Hyper-heuristic
A higher-level method that selects or generates heuristics to solve computational search problems effectively.
Hyper-heuristics are an innovative domain within AI that focus on developing frameworks or systems capable of selecting or generating heuristics to tackle complex optimization problems. Unlike traditional heuristics designed to address specific problem instances, hyper-heuristics operate on a meta-level by creating methodology to either choose existing heuristics or construct new ones dynamically based on feedback from the search process. This adaptability makes hyper-heuristics particularly valuable in domains where problem characteristics may vary widely or are not well understood enough to design effective singular heuristics. They have been employed effectively in diverse fields such as scheduling, timetabling, and various resource allocation tasks, often outperforming bespoke heuristic solutions by leveraging generality and flexibility.

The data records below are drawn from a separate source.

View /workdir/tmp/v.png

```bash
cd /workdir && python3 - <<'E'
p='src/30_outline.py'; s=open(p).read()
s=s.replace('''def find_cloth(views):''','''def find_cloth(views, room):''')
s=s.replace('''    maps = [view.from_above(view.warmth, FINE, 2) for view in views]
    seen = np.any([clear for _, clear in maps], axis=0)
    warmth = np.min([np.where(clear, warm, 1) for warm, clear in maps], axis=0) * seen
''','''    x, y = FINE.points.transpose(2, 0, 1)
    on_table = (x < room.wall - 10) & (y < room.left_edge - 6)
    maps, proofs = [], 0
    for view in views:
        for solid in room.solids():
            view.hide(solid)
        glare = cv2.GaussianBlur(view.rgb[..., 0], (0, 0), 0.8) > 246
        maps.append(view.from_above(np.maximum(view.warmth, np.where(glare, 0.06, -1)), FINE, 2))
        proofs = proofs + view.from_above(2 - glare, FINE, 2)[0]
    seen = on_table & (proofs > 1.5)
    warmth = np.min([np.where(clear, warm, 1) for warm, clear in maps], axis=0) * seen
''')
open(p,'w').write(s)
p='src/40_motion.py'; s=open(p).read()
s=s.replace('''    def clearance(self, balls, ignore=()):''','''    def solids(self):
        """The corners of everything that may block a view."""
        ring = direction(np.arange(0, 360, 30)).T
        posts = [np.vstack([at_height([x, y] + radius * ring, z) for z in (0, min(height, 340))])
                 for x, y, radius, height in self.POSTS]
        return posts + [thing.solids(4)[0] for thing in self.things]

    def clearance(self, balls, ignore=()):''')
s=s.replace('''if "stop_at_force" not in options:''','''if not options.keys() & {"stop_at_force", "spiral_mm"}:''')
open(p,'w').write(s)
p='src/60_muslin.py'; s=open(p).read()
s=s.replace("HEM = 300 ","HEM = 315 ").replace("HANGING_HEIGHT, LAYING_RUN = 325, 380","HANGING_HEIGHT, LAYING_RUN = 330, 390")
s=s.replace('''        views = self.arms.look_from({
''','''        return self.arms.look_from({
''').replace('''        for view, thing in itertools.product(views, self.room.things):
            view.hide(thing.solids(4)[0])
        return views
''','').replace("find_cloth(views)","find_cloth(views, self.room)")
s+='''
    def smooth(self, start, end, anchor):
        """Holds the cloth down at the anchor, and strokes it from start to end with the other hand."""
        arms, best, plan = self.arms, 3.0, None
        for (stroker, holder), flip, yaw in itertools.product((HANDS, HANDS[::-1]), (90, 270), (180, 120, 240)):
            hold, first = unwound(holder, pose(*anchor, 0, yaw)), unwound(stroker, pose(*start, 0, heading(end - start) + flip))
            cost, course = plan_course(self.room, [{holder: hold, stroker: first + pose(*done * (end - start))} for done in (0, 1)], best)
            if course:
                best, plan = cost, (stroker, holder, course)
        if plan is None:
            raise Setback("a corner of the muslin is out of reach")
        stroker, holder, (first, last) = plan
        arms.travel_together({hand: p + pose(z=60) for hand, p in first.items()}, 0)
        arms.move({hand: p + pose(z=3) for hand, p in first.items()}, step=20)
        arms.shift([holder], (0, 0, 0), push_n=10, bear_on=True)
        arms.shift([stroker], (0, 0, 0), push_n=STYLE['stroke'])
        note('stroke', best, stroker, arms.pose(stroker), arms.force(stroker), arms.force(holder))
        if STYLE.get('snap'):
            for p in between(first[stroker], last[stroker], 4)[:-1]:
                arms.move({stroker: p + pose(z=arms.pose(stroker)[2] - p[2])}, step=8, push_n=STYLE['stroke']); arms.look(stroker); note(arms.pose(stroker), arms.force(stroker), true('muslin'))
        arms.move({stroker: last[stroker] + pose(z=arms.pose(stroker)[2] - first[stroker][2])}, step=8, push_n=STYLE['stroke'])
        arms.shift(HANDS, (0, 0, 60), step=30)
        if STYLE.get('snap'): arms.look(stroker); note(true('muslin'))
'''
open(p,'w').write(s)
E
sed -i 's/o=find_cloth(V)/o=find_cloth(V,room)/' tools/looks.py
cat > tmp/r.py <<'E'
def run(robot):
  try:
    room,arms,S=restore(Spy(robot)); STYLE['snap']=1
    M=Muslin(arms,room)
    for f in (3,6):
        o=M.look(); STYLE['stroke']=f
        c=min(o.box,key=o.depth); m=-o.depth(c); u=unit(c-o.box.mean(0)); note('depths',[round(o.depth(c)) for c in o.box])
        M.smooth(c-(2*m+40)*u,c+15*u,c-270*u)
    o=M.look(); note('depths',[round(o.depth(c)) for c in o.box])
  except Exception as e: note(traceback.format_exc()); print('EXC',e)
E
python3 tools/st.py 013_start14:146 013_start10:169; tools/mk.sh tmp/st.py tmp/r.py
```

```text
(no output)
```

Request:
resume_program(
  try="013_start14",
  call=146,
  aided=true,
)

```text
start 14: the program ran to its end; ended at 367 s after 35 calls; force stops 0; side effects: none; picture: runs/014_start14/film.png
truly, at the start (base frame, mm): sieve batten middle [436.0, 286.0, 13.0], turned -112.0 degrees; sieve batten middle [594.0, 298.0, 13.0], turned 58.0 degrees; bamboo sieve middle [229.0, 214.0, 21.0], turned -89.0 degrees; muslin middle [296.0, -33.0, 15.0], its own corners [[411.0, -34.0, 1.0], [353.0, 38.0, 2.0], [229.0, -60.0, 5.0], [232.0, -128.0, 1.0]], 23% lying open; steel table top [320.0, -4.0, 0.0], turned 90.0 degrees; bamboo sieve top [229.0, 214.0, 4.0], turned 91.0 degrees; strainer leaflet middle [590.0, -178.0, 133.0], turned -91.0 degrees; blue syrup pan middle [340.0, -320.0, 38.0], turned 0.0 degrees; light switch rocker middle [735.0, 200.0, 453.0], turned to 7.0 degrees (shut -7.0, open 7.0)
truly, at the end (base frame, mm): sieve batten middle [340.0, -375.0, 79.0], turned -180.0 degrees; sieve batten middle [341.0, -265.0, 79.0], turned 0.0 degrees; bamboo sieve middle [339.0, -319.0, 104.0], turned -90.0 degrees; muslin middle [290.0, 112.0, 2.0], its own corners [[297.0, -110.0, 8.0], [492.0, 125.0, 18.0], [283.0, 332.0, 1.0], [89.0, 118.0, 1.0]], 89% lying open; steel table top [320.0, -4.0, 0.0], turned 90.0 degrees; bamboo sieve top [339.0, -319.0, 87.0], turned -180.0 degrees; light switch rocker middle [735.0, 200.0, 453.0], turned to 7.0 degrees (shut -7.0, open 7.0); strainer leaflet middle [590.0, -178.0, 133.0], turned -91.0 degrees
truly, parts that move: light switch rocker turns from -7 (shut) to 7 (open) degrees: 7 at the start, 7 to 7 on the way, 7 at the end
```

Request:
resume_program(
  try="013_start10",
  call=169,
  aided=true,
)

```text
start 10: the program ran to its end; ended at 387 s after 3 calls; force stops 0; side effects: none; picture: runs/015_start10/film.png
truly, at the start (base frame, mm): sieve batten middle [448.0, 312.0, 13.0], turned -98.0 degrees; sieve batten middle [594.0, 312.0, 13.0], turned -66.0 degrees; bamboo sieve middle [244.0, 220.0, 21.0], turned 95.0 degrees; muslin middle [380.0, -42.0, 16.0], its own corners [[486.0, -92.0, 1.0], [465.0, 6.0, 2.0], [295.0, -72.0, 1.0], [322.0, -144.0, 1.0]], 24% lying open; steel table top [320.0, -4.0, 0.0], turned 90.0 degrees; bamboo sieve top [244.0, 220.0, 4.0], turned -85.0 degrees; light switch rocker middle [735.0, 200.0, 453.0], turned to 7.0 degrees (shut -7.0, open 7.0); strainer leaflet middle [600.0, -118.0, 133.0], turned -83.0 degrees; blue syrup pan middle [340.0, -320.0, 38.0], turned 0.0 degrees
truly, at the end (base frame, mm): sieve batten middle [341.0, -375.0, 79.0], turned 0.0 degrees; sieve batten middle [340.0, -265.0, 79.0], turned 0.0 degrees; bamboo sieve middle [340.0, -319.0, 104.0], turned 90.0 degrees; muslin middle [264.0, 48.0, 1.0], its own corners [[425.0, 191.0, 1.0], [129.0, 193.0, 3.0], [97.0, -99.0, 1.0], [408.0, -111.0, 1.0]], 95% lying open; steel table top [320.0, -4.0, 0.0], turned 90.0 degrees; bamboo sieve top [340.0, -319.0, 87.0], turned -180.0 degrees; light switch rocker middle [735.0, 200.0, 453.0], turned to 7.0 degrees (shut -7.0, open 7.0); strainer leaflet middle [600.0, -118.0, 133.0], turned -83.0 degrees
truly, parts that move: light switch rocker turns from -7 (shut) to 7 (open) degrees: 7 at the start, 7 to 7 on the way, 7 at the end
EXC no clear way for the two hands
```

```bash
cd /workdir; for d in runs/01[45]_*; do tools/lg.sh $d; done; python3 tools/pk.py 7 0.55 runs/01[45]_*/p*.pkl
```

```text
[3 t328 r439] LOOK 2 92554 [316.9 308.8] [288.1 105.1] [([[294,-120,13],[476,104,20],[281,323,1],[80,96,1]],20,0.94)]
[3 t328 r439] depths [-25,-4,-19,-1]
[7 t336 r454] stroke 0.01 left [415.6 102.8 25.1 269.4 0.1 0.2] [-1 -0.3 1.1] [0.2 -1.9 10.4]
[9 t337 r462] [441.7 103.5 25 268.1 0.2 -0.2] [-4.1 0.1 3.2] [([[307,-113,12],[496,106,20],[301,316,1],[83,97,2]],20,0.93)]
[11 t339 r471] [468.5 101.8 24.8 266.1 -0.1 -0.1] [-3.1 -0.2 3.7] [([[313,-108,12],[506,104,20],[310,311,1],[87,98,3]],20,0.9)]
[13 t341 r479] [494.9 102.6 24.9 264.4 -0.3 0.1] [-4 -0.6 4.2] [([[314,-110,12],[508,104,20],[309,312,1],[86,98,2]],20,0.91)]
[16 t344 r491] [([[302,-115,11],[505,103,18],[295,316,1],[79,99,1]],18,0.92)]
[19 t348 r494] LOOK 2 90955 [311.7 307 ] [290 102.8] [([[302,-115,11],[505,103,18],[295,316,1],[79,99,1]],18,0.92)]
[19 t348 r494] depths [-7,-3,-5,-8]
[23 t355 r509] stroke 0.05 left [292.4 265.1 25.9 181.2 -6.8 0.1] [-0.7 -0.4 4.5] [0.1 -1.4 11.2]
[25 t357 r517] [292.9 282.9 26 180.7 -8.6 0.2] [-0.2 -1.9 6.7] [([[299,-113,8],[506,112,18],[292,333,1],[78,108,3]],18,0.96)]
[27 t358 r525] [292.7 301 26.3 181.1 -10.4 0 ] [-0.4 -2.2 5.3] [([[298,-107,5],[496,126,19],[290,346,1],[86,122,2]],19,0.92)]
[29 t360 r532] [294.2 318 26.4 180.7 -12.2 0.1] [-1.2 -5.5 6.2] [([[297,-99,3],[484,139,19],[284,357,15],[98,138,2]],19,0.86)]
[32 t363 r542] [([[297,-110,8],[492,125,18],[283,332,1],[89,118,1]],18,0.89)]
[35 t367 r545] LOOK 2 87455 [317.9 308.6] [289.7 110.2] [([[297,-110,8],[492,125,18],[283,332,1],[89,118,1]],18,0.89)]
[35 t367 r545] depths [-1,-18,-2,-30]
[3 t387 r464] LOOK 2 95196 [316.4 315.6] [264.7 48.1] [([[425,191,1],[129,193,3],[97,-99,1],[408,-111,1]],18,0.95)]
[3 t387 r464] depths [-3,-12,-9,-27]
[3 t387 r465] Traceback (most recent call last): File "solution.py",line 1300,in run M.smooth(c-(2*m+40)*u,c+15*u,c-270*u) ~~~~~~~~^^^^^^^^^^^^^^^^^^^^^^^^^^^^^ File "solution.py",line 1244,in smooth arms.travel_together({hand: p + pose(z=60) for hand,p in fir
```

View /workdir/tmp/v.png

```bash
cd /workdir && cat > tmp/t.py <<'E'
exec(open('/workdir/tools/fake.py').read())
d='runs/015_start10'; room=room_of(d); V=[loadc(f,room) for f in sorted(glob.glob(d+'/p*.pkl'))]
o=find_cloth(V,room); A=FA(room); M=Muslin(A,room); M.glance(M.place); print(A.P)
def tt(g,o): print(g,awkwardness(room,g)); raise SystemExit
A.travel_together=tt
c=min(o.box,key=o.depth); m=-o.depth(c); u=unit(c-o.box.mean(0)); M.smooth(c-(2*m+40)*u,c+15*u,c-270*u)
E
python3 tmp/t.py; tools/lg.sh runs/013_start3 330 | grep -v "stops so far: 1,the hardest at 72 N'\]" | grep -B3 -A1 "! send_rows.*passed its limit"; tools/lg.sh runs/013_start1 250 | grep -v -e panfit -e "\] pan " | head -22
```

The term "hyper-heuristic" first surfaced in academic literature circa the early 2000s, but the concept gained more substantial traction during the mid to late 2000s. This rise in popularity coincided with the increasing computational power and data availability, which facilitated the research and application of more adaptive and scalable search strategies.
Key contributors to the development of hyper-heuristics include researchers like Edmund Burke and Graham Kendall, whose pioneering work laid down the foundation for randomized selection and generation of heuristics. Their significant contributions have broadly shaped the methodologies and theoretical underpinnings of adaptive search algorithms.